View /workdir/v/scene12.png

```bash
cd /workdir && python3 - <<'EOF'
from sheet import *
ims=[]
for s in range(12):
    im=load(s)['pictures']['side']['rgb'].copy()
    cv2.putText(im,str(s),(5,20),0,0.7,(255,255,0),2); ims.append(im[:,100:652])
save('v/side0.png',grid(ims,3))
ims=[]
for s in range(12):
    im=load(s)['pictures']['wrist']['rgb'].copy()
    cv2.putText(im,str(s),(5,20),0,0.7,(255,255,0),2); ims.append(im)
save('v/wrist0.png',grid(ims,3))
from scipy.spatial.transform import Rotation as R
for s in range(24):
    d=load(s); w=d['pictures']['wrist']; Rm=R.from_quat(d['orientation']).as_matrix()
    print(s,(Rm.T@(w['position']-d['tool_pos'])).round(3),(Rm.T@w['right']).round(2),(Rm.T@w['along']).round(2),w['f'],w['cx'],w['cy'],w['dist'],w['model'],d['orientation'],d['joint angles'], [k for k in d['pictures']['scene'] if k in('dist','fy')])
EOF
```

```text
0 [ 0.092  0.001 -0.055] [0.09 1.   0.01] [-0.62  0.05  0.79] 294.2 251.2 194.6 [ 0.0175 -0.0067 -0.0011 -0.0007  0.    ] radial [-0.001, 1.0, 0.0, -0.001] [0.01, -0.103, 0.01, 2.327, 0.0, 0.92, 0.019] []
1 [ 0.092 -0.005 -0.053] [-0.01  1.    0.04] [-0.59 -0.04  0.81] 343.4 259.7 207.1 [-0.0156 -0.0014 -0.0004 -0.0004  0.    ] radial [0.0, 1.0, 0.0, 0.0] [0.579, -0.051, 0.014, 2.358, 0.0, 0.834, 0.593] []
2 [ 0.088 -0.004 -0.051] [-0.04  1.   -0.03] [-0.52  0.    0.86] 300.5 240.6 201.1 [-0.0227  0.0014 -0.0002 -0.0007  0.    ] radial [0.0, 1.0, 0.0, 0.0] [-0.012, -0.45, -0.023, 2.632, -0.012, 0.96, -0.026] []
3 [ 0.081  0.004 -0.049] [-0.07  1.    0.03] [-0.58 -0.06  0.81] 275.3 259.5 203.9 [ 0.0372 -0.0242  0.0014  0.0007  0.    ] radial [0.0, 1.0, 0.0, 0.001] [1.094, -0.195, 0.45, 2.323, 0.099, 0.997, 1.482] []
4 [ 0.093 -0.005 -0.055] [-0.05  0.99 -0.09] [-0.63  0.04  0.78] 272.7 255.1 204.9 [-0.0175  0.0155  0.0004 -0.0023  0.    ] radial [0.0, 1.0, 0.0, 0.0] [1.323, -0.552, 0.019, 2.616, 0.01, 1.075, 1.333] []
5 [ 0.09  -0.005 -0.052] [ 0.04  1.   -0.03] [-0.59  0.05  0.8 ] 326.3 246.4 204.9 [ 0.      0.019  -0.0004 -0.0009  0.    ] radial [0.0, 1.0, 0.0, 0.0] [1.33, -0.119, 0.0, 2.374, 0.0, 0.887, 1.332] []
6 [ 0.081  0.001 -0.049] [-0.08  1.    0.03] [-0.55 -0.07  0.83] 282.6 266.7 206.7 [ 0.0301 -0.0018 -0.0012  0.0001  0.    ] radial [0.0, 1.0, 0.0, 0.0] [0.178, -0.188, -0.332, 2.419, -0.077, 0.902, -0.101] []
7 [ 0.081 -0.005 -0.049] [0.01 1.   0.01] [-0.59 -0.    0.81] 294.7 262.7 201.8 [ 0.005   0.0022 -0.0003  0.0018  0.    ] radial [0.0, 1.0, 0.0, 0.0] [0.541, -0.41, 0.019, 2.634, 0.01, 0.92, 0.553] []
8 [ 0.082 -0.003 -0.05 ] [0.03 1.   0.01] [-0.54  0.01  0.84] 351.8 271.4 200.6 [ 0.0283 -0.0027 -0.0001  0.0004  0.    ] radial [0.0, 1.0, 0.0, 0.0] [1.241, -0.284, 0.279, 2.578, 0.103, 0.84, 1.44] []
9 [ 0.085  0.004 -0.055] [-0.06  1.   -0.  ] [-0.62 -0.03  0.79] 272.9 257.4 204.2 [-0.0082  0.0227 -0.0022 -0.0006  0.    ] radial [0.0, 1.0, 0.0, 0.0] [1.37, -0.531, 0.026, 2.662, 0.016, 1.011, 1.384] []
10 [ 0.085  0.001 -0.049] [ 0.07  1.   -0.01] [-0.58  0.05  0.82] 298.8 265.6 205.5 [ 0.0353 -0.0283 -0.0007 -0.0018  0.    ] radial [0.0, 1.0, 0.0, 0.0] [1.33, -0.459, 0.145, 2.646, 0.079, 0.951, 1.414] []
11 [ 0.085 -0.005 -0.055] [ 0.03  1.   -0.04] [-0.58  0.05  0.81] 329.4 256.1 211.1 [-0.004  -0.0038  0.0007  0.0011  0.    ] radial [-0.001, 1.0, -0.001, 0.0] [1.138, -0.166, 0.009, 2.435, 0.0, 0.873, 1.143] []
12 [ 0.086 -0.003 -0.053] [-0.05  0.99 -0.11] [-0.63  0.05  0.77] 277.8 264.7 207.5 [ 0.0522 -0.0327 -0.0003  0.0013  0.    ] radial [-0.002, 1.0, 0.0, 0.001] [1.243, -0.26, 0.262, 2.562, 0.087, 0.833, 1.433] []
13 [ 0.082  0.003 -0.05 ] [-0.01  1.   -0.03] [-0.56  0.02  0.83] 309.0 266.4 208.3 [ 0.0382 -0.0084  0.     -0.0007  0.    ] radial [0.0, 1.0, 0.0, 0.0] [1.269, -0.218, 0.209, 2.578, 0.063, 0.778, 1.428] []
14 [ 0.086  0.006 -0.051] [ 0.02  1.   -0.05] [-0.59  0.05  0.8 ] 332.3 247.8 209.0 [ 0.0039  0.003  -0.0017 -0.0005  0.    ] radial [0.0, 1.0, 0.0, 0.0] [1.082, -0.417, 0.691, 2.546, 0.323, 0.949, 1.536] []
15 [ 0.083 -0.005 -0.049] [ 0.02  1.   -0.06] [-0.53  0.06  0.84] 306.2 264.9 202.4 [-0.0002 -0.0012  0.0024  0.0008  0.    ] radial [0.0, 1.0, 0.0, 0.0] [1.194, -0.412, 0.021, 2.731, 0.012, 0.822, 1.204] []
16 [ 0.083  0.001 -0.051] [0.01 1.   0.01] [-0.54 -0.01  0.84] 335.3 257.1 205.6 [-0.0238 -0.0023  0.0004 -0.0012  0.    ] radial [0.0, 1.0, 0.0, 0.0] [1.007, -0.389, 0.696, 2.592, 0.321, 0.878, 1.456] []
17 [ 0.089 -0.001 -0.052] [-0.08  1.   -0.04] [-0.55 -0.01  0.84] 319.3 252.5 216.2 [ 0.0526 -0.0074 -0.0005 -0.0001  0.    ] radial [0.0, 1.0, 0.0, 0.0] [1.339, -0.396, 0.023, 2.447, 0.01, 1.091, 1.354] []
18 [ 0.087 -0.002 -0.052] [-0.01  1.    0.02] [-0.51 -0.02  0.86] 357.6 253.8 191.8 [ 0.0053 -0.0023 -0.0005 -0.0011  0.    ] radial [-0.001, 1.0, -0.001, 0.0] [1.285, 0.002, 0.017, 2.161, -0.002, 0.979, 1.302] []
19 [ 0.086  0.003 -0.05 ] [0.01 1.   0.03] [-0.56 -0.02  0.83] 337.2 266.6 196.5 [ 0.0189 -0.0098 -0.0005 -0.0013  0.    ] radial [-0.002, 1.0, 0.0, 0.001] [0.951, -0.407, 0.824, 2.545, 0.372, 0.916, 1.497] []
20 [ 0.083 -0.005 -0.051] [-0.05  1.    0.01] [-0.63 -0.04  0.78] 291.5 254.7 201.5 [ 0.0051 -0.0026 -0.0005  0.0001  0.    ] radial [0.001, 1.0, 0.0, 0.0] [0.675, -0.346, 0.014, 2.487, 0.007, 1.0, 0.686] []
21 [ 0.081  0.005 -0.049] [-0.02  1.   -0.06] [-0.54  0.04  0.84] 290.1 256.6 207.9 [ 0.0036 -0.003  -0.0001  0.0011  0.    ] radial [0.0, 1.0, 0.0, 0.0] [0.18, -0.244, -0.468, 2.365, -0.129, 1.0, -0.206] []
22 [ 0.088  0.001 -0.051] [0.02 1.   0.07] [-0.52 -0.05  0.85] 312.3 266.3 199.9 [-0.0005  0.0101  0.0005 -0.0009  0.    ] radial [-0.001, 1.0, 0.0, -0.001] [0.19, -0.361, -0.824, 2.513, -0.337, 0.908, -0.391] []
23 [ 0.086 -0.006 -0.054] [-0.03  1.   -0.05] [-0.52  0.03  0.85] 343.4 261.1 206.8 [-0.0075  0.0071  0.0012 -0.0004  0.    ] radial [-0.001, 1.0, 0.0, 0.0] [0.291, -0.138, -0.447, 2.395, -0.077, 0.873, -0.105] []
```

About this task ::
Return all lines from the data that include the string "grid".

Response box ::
save('v/side0.png',grid(ims,3))
save('v/wrist0.png',grid(ims,3))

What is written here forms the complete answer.